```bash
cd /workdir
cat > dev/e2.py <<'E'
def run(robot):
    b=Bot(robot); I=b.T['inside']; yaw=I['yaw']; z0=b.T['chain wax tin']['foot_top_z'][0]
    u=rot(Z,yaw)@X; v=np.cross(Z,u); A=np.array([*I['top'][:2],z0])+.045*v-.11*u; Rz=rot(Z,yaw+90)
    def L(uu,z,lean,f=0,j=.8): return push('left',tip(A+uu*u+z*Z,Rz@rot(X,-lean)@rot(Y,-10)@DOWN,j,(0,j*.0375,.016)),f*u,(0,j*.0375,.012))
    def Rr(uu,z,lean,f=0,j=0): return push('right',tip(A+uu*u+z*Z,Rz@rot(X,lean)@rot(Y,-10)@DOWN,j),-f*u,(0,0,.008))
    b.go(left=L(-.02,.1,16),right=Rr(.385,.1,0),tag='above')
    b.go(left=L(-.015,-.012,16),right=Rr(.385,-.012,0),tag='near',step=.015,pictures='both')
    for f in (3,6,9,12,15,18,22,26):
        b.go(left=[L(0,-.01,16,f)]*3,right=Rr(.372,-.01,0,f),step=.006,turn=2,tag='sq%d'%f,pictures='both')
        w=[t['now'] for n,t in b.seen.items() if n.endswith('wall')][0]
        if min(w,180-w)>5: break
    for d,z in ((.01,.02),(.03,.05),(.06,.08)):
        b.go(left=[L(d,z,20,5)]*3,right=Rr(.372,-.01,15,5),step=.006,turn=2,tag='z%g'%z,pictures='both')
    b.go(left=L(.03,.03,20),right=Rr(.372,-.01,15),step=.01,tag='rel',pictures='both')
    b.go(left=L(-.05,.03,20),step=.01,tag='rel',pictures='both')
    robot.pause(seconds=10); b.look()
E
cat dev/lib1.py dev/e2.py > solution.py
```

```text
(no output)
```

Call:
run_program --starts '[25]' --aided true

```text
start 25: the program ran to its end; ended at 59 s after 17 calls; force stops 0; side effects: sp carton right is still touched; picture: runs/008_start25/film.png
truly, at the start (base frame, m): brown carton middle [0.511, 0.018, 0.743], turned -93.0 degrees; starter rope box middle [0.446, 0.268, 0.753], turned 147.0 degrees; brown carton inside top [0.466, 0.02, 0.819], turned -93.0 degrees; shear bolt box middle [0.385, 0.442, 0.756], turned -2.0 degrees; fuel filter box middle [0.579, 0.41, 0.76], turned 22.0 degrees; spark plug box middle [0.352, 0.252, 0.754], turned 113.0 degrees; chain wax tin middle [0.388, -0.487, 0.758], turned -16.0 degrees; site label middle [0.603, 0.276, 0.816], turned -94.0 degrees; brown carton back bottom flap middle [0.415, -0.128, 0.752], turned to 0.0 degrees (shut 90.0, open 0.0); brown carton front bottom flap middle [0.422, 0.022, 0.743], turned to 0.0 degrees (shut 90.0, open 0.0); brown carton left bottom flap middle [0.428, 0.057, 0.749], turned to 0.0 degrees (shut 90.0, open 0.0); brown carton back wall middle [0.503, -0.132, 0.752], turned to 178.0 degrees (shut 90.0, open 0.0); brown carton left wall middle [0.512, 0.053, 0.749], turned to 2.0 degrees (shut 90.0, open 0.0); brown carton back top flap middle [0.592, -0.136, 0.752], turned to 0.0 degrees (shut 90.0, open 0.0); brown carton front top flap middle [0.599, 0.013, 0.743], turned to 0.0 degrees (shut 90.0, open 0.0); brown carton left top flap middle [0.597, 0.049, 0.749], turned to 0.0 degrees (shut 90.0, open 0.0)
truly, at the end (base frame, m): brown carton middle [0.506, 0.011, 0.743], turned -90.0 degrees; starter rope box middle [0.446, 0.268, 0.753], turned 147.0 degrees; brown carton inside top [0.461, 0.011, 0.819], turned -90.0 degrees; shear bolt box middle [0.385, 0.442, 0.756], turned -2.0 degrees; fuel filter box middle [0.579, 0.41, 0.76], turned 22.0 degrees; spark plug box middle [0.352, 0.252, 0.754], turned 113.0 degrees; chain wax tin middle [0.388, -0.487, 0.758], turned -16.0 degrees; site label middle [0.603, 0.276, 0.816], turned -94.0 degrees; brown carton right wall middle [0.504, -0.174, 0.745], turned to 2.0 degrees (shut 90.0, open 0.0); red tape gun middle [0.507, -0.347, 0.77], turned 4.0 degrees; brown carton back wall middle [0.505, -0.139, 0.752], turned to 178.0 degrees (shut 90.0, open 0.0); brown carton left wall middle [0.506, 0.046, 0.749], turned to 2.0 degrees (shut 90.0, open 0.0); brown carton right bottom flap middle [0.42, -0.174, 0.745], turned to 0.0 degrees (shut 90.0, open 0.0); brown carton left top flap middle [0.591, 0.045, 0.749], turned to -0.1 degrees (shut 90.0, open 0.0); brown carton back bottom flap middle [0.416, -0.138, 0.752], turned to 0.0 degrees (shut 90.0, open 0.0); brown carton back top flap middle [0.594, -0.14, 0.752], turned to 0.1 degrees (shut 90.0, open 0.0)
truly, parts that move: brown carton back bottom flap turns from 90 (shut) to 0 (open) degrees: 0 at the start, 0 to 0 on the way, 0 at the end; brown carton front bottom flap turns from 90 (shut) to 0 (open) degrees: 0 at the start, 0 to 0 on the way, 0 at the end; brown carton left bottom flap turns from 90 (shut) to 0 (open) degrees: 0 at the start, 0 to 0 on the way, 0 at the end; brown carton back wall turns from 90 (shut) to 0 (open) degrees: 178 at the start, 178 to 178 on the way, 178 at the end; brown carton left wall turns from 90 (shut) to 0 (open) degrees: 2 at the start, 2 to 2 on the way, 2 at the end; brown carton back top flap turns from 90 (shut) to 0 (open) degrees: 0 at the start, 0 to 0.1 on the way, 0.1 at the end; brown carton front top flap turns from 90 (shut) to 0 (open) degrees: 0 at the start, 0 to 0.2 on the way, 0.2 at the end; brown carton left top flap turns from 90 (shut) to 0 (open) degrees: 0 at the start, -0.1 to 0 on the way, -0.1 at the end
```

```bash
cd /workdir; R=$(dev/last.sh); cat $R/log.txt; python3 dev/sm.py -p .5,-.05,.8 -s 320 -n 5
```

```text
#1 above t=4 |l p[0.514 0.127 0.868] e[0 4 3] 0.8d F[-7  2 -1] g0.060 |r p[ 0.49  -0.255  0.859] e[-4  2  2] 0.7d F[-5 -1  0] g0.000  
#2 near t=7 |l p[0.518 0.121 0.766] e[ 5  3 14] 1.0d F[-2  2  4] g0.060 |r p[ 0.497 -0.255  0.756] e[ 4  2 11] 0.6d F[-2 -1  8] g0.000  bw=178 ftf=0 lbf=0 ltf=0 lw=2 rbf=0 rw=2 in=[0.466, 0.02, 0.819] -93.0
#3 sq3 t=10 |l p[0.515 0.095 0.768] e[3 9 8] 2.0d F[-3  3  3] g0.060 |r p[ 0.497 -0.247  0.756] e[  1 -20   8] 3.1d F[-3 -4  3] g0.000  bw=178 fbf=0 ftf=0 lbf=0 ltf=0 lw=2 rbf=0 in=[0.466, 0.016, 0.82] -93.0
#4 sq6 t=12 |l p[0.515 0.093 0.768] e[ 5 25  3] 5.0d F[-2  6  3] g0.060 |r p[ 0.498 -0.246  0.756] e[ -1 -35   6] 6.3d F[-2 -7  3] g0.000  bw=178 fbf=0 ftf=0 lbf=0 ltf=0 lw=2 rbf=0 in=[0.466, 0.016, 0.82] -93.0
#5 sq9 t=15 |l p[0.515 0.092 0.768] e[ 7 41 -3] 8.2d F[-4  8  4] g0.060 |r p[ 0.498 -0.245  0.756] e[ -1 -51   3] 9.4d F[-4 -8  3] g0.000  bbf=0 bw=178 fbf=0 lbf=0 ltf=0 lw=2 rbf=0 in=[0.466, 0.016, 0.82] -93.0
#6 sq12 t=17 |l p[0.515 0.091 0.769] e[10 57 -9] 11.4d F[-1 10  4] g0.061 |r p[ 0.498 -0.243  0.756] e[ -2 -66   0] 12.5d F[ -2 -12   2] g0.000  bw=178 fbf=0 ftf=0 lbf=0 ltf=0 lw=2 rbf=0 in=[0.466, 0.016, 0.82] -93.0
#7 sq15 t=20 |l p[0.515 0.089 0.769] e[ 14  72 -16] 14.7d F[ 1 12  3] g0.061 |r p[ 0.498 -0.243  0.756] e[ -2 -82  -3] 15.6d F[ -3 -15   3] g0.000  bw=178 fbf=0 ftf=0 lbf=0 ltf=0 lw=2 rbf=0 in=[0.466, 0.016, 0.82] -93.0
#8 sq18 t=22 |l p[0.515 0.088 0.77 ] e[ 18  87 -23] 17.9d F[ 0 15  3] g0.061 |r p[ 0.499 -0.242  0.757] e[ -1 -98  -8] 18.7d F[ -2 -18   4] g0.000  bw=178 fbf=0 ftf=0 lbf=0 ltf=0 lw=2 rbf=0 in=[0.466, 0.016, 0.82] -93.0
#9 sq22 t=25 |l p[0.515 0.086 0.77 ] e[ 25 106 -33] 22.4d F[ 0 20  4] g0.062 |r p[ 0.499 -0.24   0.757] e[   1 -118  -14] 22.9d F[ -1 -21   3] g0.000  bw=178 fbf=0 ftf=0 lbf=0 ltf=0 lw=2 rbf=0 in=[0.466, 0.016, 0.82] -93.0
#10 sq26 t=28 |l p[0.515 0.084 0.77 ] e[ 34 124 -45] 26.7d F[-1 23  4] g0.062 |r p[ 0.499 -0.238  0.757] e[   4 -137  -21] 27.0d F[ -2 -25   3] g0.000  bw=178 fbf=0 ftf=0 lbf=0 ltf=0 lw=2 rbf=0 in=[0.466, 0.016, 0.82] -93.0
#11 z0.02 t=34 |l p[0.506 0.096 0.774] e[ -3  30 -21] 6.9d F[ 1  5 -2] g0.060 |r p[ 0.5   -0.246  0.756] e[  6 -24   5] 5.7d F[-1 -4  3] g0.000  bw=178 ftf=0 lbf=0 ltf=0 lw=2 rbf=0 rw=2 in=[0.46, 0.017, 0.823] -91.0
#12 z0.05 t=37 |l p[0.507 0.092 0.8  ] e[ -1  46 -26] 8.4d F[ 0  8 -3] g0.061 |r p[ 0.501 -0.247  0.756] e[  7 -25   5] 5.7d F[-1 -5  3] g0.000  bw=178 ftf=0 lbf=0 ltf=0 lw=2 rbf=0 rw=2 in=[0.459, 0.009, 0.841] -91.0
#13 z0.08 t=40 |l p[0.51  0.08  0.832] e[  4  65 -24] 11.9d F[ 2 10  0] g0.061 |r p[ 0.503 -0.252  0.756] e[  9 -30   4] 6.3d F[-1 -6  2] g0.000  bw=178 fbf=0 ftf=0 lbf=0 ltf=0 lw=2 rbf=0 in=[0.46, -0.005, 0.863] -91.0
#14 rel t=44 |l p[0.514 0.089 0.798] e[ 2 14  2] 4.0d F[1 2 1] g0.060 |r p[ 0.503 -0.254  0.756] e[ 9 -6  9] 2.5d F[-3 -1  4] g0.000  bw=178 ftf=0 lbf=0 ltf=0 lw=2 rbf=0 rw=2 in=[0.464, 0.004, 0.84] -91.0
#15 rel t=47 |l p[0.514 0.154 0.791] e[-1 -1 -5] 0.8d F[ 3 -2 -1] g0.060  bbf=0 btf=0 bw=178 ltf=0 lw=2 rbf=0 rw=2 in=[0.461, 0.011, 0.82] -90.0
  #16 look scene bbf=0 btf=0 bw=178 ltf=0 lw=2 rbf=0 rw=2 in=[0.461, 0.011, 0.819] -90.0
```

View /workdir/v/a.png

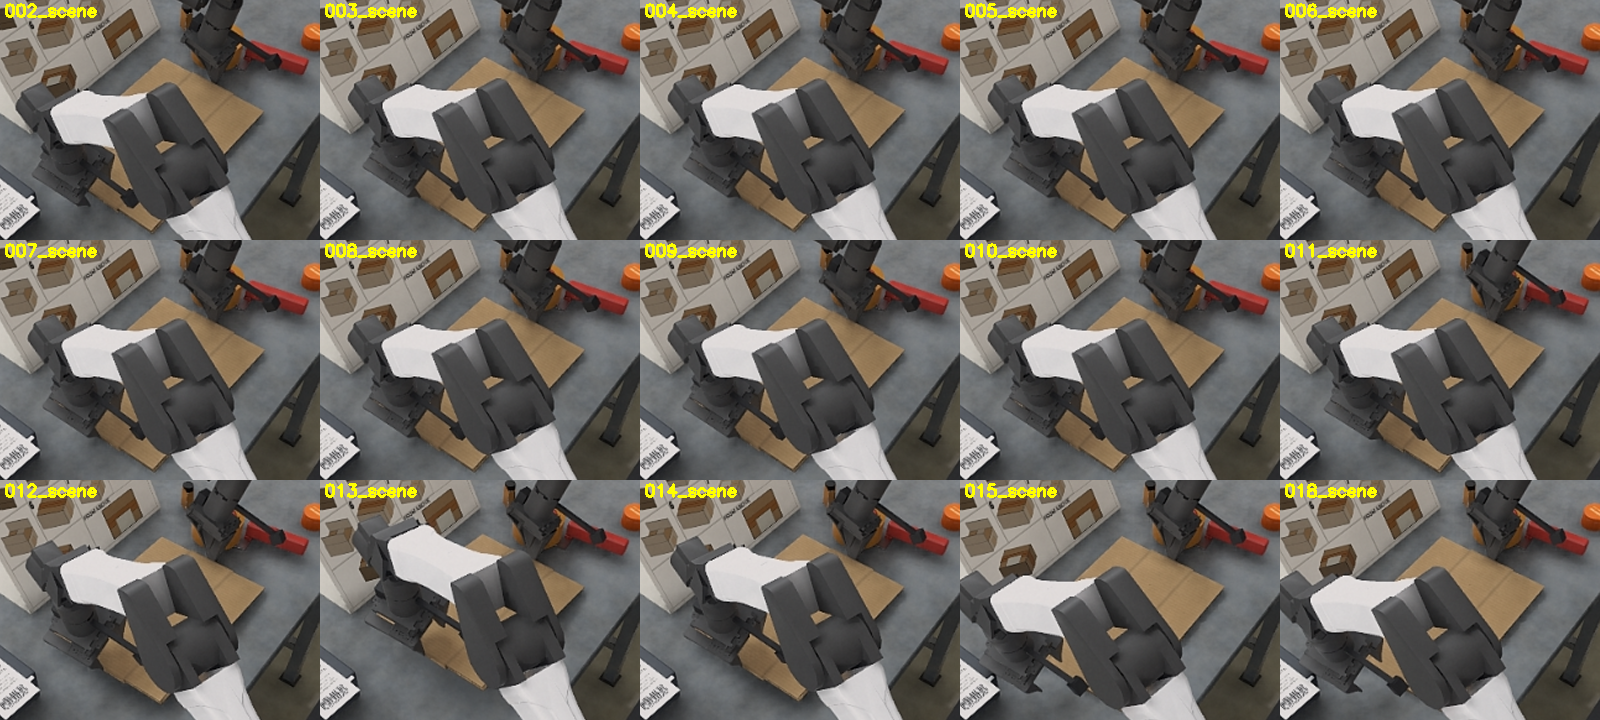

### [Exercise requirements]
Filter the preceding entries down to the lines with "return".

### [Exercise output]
    def L(uu,z,lean,f=0,j=.8): return push('left',tip(A+uu*u+z*Z,Rz@rot(X,-lean)@rot(Y,-10)@DOWN,j,(0,j*.0375,.016)),f*u,(0,j*.0375,.012))
    def Rr(uu,z,lean,f=0,j=0): return push('right',tip(A+uu*u+z*Z,Rz@rot(X,lean)@rot(Y,-10)@DOWN,j),-f*u,(0,0,.008))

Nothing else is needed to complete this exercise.